On January 9, 2017, Donaldson published an almost day-long video of himself counting to 100,000, which became his breakthrough viral video. The ordeal took him 40 hours, with some parts sped up to "keep it under 24 hours". Donaldson gained popularity during this period with stunts, such as attempting to break glass using a hundred megaphones, watching paint dry for an hour, staying underwater for 24 hours, which ended up failing due to health issues, and an unsuccessful attempt to spin a fidget spinner for a day. By 2018, Donaldson had given out $1 million through his stunts, earning him the title "YouTube's biggest philanthropist".

In June 2017, Donaldson gained his first brand deal, from a digital collectibles app called Quidd. This partnership funded his first philanthropic video in June 2017, where he gave the entirety of the $10,000 sponsor's fee to a homeless person. This set the stage for his now-famous brand of large-scale giveaways and philanthropic stunts.

During the PewDiePie vs. T-Series rivalry in 2018, a competition to become the most-subscribed channel on YouTube, Donaldson bought billboards and numerous television and radio advertisements to help PewDiePie gain more subscribers than T-Series. During Super Bowl LIII, he purchased multiple seats for himself and his team, whose shirts spelled out "Sub 2 PewDiePie".

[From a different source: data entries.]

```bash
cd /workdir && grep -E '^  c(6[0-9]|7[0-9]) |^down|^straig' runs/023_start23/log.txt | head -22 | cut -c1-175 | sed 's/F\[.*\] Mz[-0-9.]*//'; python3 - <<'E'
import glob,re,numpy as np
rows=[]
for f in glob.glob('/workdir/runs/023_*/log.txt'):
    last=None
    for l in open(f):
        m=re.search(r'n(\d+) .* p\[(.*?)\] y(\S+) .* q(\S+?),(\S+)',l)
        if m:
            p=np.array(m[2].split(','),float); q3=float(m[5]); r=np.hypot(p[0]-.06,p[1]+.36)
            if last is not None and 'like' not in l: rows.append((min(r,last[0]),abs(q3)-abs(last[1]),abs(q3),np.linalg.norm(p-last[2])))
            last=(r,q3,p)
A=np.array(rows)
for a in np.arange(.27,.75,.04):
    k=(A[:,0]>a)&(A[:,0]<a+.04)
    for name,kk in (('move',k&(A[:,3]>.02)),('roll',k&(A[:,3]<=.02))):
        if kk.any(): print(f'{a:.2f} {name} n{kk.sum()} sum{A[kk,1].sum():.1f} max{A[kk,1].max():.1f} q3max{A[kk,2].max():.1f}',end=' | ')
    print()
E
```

In March 2019, Donaldson organized and filmed a real-life battle royale competition in Los Angeles with prizes totaling $200,000 (two games were played, each awarding $100,000) in collaboration with Apex Legends. Apex Legends publisher Electronic Arts sponsored the event and prize pool.

In April 2020, Donaldson hosted a $250,000 rock, paper, scissors tournament featuring 32 influencers. The event became YouTube's most-watched live Original at the time, peaking at 662,000 concurrent viewers. Professional esports player Nadeshot won the event. In October 2020, Donaldson hosted another influencer tournament. This time it was on trivia, and featured 24 competitors with a grand prize of $300,000. The tournament's winners were siblings Charli and Dixie D'Amelio, which caused controversy due to claims that they cheated.

=== 2021–present: mainstream success ===

On January 1, 2021, Donaldson released the "YouTube Rewind 2020, Thank God It's Over" video. In Donaldson's video, he explains that he had always believed that YouTubers "should get more say in Rewind", and with this in mind, he decided to call "hundreds of YouTubers". At the end of the video, Donaldson gives a shout-out to PewDiePie, citing him and his 2018 Rewind as the inspiration for Donaldson's Rewind. Donaldson signed a Facebook and Snapchat content distribution deal with Jellysmack a month later.

During a Clubhouse room in February 2021, Donaldson removed entrepreneur Farokh Sarmad after he allegedly said he could not pronounce his name, a move that Sarmad later said was racist. Sarmad's claims were questioned and denied by other Clubhouse users, who were present at the call and argued against Sarmad's claims, claiming that Donaldson removed him and others to make room for women to be more inclusive.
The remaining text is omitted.